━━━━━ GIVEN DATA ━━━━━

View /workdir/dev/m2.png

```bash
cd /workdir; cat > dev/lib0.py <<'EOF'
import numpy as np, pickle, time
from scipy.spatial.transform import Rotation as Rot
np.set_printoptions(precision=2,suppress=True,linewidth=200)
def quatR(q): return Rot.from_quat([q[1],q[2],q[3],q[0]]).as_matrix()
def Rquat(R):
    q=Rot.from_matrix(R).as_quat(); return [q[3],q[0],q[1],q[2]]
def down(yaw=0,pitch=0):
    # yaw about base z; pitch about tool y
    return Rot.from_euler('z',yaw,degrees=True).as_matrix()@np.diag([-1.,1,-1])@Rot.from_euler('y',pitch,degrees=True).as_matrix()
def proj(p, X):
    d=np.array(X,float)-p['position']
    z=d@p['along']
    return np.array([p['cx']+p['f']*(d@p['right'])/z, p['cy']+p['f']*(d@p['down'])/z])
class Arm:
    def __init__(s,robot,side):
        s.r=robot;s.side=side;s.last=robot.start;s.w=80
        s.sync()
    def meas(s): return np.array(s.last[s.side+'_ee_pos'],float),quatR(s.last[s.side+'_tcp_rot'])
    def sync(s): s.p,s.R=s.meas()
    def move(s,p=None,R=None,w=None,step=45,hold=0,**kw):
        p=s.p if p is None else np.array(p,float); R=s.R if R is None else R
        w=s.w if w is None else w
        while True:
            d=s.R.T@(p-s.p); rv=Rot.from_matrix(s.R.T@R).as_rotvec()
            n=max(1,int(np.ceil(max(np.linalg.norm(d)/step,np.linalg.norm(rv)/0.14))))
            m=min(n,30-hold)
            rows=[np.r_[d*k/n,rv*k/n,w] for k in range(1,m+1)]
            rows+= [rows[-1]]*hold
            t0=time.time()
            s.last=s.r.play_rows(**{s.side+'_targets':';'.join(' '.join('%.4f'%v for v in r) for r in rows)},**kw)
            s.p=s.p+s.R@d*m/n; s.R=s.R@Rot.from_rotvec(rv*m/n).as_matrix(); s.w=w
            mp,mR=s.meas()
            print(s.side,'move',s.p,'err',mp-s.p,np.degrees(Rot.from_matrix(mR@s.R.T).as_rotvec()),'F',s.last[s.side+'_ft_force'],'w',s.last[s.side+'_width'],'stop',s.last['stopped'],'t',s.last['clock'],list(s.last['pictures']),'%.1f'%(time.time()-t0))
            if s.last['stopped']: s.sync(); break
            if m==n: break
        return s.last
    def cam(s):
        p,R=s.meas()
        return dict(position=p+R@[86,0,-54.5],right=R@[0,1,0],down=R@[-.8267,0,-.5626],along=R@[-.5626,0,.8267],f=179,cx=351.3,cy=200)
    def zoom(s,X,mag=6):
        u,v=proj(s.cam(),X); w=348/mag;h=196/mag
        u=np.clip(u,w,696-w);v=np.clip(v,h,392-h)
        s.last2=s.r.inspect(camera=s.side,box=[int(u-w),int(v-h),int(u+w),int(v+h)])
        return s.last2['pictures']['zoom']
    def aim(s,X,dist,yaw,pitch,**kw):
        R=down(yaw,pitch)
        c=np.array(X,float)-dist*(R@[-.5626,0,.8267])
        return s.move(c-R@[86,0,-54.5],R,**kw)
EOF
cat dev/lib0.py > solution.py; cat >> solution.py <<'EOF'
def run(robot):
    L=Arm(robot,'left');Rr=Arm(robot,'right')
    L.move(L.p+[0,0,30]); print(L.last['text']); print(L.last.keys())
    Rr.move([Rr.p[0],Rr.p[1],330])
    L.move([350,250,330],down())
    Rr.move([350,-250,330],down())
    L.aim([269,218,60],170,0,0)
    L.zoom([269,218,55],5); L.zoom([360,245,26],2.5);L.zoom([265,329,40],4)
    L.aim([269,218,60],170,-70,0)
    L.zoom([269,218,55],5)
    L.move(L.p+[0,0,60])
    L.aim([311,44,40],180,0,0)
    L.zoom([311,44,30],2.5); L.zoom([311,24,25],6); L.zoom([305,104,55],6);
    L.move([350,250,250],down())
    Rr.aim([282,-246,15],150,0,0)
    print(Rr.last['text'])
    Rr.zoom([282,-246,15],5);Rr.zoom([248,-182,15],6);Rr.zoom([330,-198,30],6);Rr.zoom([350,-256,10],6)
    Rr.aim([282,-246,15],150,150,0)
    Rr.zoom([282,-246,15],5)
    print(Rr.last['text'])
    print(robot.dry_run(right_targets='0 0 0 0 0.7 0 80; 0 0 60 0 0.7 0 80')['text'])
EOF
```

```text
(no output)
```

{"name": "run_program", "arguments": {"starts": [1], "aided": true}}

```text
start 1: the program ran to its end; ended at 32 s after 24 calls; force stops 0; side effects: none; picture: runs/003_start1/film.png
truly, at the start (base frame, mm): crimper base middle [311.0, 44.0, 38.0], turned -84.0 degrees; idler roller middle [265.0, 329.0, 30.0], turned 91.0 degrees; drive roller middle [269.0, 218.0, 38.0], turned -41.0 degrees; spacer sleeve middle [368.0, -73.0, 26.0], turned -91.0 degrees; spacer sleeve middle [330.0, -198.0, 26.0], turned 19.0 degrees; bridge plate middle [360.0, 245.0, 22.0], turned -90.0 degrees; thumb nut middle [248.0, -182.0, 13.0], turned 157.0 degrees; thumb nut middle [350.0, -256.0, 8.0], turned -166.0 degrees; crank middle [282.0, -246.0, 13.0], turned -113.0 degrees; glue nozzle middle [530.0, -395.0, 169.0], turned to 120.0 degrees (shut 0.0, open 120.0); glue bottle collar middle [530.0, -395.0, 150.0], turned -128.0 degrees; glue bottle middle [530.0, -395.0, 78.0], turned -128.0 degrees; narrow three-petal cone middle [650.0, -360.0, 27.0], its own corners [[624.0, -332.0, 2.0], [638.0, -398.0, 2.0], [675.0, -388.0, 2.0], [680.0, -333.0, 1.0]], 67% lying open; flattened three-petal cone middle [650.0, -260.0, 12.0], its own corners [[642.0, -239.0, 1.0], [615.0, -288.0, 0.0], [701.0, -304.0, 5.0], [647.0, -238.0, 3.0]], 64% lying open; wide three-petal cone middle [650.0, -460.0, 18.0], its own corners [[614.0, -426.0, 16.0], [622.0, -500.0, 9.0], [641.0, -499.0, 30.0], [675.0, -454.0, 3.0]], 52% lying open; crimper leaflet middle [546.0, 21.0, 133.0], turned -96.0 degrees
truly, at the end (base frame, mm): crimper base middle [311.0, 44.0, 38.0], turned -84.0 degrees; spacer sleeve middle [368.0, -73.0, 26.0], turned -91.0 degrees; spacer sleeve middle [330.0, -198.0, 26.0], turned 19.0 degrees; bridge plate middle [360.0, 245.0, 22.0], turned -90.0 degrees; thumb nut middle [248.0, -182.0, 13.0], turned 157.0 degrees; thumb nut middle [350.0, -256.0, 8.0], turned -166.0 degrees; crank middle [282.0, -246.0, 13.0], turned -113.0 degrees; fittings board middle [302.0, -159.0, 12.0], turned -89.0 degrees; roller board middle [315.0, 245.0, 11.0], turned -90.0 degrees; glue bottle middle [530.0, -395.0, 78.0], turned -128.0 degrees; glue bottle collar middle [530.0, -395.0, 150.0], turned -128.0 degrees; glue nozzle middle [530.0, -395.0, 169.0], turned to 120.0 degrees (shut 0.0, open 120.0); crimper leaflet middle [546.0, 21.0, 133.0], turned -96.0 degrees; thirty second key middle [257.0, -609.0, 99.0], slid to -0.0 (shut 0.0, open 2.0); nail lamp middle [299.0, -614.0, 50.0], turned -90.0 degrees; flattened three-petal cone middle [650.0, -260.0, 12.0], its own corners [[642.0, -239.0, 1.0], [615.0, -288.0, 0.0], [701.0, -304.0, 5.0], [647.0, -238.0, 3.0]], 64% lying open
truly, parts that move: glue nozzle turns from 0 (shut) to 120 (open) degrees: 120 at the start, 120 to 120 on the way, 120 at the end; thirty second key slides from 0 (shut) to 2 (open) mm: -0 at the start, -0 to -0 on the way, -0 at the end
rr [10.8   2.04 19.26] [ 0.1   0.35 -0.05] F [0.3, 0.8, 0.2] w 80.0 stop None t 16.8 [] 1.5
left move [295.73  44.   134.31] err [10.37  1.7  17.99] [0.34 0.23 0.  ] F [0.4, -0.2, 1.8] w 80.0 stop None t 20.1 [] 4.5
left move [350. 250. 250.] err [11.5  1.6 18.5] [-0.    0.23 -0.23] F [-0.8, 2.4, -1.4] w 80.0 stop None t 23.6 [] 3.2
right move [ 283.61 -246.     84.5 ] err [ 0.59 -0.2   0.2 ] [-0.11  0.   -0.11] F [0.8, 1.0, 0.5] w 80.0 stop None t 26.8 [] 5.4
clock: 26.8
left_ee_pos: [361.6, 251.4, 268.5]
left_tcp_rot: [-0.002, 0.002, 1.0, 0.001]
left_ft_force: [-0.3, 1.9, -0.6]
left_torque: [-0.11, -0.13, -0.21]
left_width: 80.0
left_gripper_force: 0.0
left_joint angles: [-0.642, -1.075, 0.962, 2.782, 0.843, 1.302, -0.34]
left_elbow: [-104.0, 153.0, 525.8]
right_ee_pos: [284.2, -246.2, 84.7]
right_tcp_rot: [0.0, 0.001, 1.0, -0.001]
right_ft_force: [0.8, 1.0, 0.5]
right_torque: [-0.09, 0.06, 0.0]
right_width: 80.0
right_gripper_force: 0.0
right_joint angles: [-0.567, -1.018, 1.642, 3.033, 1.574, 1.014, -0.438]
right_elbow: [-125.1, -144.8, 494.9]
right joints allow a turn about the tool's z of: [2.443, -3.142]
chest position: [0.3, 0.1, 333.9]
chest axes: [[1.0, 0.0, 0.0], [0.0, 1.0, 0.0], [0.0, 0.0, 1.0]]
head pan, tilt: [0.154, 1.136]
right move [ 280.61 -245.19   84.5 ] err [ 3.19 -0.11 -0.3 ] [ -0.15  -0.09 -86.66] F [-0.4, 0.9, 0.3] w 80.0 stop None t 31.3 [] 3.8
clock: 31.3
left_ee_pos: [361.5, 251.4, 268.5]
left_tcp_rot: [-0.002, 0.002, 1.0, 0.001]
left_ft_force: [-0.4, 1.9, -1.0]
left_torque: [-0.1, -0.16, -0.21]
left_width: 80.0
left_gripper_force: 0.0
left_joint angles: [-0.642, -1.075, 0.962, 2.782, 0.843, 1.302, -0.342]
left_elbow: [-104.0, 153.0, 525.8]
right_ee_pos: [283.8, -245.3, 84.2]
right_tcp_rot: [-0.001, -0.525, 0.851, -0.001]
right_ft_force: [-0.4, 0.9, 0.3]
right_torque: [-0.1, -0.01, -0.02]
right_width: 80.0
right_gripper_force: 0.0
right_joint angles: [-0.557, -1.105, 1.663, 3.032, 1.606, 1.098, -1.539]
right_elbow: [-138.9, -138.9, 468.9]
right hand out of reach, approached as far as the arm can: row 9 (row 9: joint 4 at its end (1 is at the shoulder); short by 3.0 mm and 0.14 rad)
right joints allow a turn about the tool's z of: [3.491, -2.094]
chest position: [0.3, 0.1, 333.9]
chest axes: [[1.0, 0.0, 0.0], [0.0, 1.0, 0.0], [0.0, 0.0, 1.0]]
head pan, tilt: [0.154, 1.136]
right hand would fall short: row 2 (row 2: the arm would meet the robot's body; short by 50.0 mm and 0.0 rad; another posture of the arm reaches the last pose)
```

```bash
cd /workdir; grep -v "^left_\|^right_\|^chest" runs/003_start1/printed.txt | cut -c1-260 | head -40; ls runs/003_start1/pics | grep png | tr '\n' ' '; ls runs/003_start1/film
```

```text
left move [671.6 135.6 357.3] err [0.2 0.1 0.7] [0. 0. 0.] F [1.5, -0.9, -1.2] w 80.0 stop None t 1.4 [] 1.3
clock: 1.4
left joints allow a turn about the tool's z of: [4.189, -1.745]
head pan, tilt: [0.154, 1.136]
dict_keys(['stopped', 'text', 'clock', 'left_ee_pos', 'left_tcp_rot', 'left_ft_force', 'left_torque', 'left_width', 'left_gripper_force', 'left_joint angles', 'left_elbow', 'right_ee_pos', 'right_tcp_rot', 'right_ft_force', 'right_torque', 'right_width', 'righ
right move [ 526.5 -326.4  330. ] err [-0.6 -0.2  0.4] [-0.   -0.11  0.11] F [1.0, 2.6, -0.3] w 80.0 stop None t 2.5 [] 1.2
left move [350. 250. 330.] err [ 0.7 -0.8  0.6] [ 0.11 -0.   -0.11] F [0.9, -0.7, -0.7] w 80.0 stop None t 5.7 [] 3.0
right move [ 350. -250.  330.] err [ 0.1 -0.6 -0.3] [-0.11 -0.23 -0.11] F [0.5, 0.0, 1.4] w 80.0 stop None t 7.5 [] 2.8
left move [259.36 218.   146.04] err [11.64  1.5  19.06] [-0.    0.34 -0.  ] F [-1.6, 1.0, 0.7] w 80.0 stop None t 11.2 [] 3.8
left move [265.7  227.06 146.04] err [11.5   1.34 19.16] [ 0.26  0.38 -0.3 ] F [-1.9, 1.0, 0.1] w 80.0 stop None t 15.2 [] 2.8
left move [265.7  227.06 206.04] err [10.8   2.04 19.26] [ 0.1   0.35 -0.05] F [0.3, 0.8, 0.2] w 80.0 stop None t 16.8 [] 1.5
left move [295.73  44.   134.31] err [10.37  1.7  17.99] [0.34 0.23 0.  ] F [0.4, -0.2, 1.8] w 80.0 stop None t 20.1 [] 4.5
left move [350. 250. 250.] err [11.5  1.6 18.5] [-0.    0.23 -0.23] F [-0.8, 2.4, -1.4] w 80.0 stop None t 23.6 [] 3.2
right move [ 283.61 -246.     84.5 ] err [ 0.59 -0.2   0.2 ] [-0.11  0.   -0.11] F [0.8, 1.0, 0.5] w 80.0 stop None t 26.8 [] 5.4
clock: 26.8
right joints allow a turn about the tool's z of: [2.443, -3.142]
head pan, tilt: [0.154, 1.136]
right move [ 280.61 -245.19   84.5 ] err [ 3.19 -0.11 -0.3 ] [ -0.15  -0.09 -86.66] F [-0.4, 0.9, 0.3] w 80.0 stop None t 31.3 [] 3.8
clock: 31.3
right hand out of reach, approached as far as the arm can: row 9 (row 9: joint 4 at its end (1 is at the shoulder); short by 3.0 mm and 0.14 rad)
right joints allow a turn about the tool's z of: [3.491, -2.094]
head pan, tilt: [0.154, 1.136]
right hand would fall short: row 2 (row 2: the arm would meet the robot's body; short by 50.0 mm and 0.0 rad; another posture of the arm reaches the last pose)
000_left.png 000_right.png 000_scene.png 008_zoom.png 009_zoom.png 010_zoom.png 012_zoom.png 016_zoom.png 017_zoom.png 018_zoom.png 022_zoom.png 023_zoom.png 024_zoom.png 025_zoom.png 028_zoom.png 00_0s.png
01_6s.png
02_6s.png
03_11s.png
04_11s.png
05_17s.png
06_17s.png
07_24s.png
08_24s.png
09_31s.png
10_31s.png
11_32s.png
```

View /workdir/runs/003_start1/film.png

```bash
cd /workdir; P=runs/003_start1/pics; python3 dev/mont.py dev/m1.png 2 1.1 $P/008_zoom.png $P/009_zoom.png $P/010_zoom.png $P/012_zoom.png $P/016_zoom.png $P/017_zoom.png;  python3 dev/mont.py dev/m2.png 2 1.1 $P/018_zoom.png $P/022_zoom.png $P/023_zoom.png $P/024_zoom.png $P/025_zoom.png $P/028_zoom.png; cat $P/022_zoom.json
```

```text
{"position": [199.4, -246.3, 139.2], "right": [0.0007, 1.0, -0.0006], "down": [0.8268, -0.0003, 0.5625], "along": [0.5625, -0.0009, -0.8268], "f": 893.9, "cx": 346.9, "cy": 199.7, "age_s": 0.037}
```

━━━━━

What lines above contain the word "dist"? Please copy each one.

    def aim(s,X,dist,yaw,pitch,**kw):
        c=np.array(X,float)-dist*(R@[-.5626,0,.8267])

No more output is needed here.